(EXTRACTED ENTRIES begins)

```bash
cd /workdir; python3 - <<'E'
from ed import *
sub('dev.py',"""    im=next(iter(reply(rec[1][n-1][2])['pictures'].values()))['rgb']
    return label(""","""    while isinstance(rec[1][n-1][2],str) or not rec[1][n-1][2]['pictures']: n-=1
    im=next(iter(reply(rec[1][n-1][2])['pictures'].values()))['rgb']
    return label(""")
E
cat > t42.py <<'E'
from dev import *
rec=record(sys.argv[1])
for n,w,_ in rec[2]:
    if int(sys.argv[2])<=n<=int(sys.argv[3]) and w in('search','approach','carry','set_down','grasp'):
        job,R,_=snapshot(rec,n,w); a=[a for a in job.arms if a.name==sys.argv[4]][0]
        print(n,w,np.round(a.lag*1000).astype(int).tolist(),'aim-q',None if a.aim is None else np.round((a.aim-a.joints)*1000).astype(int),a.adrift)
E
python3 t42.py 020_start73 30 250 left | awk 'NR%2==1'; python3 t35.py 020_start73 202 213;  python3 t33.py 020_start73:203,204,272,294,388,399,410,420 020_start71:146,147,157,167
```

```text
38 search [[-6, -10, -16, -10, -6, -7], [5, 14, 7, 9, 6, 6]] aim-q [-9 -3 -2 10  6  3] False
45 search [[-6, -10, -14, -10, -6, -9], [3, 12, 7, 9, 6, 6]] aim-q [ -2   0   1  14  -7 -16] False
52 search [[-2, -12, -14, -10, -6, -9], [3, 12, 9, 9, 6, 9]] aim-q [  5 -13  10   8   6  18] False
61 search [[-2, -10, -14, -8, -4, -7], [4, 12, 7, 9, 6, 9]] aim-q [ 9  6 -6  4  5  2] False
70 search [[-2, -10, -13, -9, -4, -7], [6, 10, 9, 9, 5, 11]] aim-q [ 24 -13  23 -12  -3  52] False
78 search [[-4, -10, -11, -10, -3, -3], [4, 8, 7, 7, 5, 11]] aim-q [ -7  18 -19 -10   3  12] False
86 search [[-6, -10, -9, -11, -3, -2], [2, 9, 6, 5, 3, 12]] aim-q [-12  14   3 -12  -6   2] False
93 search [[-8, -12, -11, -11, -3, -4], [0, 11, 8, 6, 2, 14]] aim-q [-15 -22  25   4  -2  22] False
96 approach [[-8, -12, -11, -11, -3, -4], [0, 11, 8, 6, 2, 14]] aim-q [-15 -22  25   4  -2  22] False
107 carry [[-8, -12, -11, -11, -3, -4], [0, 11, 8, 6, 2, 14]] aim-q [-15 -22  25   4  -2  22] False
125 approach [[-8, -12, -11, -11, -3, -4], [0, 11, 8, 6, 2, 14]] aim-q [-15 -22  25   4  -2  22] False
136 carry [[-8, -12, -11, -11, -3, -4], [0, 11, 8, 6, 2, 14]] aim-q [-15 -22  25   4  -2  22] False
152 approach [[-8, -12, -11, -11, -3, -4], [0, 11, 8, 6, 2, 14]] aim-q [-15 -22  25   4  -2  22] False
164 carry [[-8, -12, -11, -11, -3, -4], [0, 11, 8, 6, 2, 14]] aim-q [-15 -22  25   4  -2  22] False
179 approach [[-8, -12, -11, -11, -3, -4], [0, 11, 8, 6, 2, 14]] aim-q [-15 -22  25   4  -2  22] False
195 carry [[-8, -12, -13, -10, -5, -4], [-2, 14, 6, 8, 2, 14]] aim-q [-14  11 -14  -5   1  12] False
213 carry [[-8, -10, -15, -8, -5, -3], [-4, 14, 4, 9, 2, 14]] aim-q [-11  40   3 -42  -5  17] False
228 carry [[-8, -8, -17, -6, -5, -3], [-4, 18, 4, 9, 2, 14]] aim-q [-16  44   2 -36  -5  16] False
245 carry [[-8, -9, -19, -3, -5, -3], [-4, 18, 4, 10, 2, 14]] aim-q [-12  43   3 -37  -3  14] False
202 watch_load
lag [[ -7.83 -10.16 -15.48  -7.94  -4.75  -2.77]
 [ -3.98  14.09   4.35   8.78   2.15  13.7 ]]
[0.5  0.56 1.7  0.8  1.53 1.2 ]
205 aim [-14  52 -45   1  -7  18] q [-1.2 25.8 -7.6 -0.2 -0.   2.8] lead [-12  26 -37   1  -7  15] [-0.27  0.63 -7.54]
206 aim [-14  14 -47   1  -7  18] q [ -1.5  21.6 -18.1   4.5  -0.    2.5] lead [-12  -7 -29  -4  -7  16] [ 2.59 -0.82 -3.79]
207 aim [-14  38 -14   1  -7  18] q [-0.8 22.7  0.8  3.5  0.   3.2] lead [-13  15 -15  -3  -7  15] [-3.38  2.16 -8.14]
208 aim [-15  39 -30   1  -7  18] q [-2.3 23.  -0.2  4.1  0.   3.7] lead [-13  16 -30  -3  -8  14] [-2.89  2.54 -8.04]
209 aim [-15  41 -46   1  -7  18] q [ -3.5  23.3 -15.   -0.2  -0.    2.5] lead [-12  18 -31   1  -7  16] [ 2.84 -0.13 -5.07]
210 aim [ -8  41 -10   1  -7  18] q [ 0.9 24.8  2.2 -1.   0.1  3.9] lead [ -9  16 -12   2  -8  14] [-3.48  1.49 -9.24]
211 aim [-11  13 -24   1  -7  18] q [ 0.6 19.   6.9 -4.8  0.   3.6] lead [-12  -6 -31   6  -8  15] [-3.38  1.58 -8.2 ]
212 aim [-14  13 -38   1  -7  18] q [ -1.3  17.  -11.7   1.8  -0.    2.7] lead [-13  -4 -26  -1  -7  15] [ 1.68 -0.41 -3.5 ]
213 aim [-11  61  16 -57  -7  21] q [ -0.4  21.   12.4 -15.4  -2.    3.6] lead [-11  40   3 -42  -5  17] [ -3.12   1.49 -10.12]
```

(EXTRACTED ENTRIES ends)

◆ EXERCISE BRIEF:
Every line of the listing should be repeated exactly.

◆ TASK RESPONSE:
```bash
cd /workdir; python3 - <<'E'
from ed import *
sub('dev.py',"""    im=next(iter(reply(rec[1][n-1][2])['pictures'].values()))['rgb']
    return label(""","""    while isinstance(rec[1][n-1][2],str) or not rec[1][n-1][2]['pictures']: n-=1
    im=next(iter(reply(rec[1][n-1][2])['pictures'].values()))['rgb']
    return label(""")
E
cat > t42.py <<'E'
from dev import *
rec=record(sys.argv[1])
for n,w,_ in rec[2]:
    if int(sys.argv[2])<=n<=int(sys.argv[3]) and w in('search','approach','carry','set_down','grasp'):
        job,R,_=snapshot(rec,n,w); a=[a for a in job.arms if a.name==sys.argv[4]][0]
        print(n,w,np.round(a.lag*1000).astype(int).tolist(),'aim-q',None if a.aim is None else np.round((a.aim-a.joints)*1000).astype(int),a.adrift)
E
python3 t42.py 020_start73 30 250 left | awk 'NR%2==1'; python3 t35.py 020_start73 202 213;  python3 t33.py 020_start73:203,204,272,294,388,399,410,420 020_start71:146,147,157,167
```

```text
38 search [[-6, -10, -16, -10, -6, -7], [5, 14, 7, 9, 6, 6]] aim-q [-9 -3 -2 10  6  3] False
45 search [[-6, -10, -14, -10, -6, -9], [3, 12, 7, 9, 6, 6]] aim-q [ -2   0   1  14  -7 -16] False
52 search [[-2, -12, -14, -10, -6, -9], [3, 12, 9, 9, 6, 9]] aim-q [  5 -13  10   8   6  18] False
61 search [[-2, -10, -14, -8, -4, -7], [4, 12, 7, 9, 6, 9]] aim-q [ 9  6 -6  4  5  2] False
70 search [[-2, -10, -13, -9, -4, -7], [6, 10, 9, 9, 5, 11]] aim-q [ 24 -13  23 -12  -3  52] False
78 search [[-4, -10, -11, -10, -3, -3], [4, 8, 7, 7, 5, 11]] aim-q [ -7  18 -19 -10   3  12] False
86 search [[-6, -10, -9, -11, -3, -2], [2, 9, 6, 5, 3, 12]] aim-q [-12  14   3 -12  -6   2] False
93 search [[-8, -12, -11, -11, -3, -4], [0, 11, 8, 6, 2, 14]] aim-q [-15 -22  25   4  -2  22] False
96 approach [[-8, -12, -11, -11, -3, -4], [0, 11, 8, 6, 2, 14]] aim-q [-15 -22  25   4  -2  22] False
107 carry [[-8, -12, -11, -11, -3, -4], [0, 11, 8, 6, 2, 14]] aim-q [-15 -22  25   4  -2  22] False
125 approach [[-8, -12, -11, -11, -3, -4], [0, 11, 8, 6, 2, 14]] aim-q [-15 -22  25   4  -2  22] False
136 carry [[-8, -12, -11, -11, -3, -4], [0, 11, 8, 6, 2, 14]] aim-q [-15 -22  25   4  -2  22] False
152 approach [[-8, -12, -11, -11, -3, -4], [0, 11, 8, 6, 2, 14]] aim-q [-15 -22  25   4  -2  22] False
164 carry [[-8, -12, -11, -11, -3, -4], [0, 11, 8, 6, 2, 14]] aim-q [-15 -22  25   4  -2  22] False
179 approach [[-8, -12, -11, -11, -3, -4], [0, 11, 8, 6, 2, 14]] aim-q [-15 -22  25   4  -2  22] False
195 carry [[-8, -12, -13, -10, -5, -4], [-2, 14, 6, 8, 2, 14]] aim-q [-14  11 -14  -5   1  12] False
213 carry [[-8, -10, -15, -8, -5, -3], [-4, 14, 4, 9, 2, 14]] aim-q [-11  40   3 -42  -5  17] False
228 carry [[-8, -8, -17, -6, -5, -3], [-4, 18, 4, 9, 2, 14]] aim-q [-16  44   2 -36  -5  16] False
245 carry [[-8, -9, -19, -3, -5, -3], [-4, 18, 4, 10, 2, 14]] aim-q [-12  43   3 -37  -3  14] False
202 watch_load
lag [[ -7.83 -10.16 -15.48  -7.94  -4.75  -2.77]
 [ -3.98  14.09   4.35   8.78   2.15  13.7 ]]
[0.5  0.56 1.7  0.8  1.53 1.2 ]
205 aim [-14  52 -45   1  -7  18] q [-1.2 25.8 -7.6 -0.2 -0.   2.8] lead [-12  26 -37   1  -7  15] [-0.27  0.63 -7.54]
206 aim [-14  14 -47   1  -7  18] q [ -1.5  21.6 -18.1   4.5  -0.    2.5] lead [-12  -7 -29  -4  -7  16] [ 2.59 -0.82 -3.79]
207 aim [-14  38 -14   1  -7  18] q [-0.8 22.7  0.8  3.5  0.   3.2] lead [-13  15 -15  -3  -7  15] [-3.38  2.16 -8.14]
208 aim [-15  39 -30   1  -7  18] q [-2.3 23.  -0.2  4.1  0.   3.7] lead [-13  16 -30  -3  -8  14] [-2.89  2.54 -8.04]
209 aim [-15  41 -46   1  -7  18] q [ -3.5  23.3 -15.   -0.2  -0.    2.5] lead [-12  18 -31   1  -7  16] [ 2.84 -0.13 -5.07]
210 aim [ -8  41 -10   1  -7  18] q [ 0.9 24.8  2.2 -1.   0.1  3.9] lead [ -9  16 -12   2  -8  14] [-3.48  1.49 -9.24]
211 aim [-11  13 -24   1  -7  18] q [ 0.6 19.   6.9 -4.8  0.   3.6] lead [-12  -6 -31   6  -8  15] [-3.38  1.58 -8.2 ]
212 aim [-14  13 -38   1  -7  18] q [ -1.3  17.  -11.7   1.8  -0.    2.7] lead [-13  -4 -26  -1  -7  15] [ 1.68 -0.41 -3.5 ]
213 aim [-11  61  16 -57  -7  21] q [ -0.4  21.   12.4 -15.4  -2.    3.6] lead [-11  40   3 -42  -5  17] [ -3.12   1.49 -10.12]
```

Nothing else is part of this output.